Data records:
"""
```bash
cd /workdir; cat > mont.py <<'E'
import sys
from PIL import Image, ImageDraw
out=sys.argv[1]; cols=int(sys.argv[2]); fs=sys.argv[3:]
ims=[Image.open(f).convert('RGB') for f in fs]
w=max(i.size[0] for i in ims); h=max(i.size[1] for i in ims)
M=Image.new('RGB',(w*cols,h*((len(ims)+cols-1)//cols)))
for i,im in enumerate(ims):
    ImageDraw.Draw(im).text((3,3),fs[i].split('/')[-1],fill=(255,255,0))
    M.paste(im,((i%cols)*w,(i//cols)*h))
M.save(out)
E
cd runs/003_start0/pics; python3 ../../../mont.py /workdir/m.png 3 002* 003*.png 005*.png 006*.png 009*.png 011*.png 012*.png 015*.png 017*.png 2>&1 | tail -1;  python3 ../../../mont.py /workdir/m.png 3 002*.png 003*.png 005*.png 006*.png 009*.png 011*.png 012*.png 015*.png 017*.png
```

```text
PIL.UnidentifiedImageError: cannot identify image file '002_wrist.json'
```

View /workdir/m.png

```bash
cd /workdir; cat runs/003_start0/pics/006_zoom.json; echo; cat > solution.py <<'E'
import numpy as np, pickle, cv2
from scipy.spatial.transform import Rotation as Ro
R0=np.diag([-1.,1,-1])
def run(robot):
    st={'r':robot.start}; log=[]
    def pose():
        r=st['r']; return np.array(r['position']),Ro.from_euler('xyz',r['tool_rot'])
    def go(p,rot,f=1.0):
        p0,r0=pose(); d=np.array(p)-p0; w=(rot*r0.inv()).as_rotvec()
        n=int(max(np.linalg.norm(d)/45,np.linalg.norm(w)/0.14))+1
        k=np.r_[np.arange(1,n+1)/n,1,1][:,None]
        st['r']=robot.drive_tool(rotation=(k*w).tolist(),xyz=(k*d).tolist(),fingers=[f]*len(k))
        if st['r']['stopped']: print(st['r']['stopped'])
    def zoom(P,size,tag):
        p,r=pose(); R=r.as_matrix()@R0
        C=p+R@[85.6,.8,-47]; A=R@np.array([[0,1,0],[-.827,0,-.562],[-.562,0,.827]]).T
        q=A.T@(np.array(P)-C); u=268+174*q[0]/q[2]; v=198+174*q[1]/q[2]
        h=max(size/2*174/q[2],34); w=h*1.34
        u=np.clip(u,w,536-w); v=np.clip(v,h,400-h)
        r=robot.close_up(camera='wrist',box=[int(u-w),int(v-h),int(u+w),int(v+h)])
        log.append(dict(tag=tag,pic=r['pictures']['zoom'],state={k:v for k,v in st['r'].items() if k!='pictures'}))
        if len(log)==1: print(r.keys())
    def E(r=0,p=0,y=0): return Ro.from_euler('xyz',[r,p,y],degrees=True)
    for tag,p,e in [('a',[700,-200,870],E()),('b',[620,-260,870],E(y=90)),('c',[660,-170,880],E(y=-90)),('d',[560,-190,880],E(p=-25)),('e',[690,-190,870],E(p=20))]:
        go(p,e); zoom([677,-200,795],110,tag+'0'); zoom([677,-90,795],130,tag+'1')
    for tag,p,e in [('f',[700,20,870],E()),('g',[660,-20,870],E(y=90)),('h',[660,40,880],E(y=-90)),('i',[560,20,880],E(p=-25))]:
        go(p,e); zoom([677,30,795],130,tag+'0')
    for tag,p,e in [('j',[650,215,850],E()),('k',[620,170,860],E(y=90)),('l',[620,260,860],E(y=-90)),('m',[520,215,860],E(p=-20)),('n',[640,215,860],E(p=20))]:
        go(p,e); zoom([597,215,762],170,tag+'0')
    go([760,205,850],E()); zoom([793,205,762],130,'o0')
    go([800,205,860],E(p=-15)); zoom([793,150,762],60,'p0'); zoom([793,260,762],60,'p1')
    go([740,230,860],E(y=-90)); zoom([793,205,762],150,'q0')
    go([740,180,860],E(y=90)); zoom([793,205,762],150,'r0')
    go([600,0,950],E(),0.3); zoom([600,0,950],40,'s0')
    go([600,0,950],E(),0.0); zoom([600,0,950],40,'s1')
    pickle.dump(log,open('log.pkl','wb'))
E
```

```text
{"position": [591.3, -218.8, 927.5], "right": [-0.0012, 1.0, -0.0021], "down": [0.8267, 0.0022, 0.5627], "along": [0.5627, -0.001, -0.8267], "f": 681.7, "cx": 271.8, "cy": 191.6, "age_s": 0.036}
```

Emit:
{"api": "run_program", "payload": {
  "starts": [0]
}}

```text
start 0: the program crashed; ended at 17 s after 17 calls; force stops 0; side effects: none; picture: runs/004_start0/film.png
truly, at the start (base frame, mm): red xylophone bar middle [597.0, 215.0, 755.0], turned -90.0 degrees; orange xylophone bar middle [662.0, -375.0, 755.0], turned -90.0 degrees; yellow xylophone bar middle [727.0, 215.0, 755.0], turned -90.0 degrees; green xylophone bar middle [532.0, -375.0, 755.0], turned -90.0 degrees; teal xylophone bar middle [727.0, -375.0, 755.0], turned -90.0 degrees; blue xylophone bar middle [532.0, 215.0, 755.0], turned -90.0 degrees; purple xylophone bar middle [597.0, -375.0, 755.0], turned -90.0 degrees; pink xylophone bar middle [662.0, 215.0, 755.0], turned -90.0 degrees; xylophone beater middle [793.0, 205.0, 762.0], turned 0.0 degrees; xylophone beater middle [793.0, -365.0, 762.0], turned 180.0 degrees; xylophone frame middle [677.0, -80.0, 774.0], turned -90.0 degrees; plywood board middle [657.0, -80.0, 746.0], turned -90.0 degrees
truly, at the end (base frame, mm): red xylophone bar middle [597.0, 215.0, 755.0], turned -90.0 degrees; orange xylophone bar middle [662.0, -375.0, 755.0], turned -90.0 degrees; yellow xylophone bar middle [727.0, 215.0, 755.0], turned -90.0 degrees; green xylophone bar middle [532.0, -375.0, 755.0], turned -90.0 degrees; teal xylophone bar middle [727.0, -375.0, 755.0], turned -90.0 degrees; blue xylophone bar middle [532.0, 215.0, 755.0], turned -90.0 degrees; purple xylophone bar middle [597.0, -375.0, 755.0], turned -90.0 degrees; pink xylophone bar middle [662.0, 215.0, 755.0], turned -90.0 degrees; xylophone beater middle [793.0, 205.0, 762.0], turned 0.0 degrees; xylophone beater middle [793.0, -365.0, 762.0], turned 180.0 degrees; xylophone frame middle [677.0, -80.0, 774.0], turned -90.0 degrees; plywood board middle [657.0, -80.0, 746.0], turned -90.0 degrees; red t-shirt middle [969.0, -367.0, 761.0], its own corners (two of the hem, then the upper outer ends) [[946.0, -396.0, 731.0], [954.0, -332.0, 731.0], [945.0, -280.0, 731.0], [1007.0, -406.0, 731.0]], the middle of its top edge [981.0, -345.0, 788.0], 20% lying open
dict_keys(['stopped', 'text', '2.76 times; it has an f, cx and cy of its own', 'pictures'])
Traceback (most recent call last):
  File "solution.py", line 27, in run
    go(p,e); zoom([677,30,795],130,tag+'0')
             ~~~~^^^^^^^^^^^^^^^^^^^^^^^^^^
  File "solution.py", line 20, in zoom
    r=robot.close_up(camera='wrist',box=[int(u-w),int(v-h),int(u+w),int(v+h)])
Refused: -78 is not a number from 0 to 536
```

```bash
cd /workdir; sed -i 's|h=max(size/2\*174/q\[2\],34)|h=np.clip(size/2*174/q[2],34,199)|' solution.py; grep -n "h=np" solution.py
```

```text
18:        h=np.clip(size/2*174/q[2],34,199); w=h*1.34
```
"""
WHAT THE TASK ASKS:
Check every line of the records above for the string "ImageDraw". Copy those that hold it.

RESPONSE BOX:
from PIL import Image, ImageDraw
    ImageDraw.Draw(im).text((3,3),fs[i].split('/')[-1],fill=(255,255,0))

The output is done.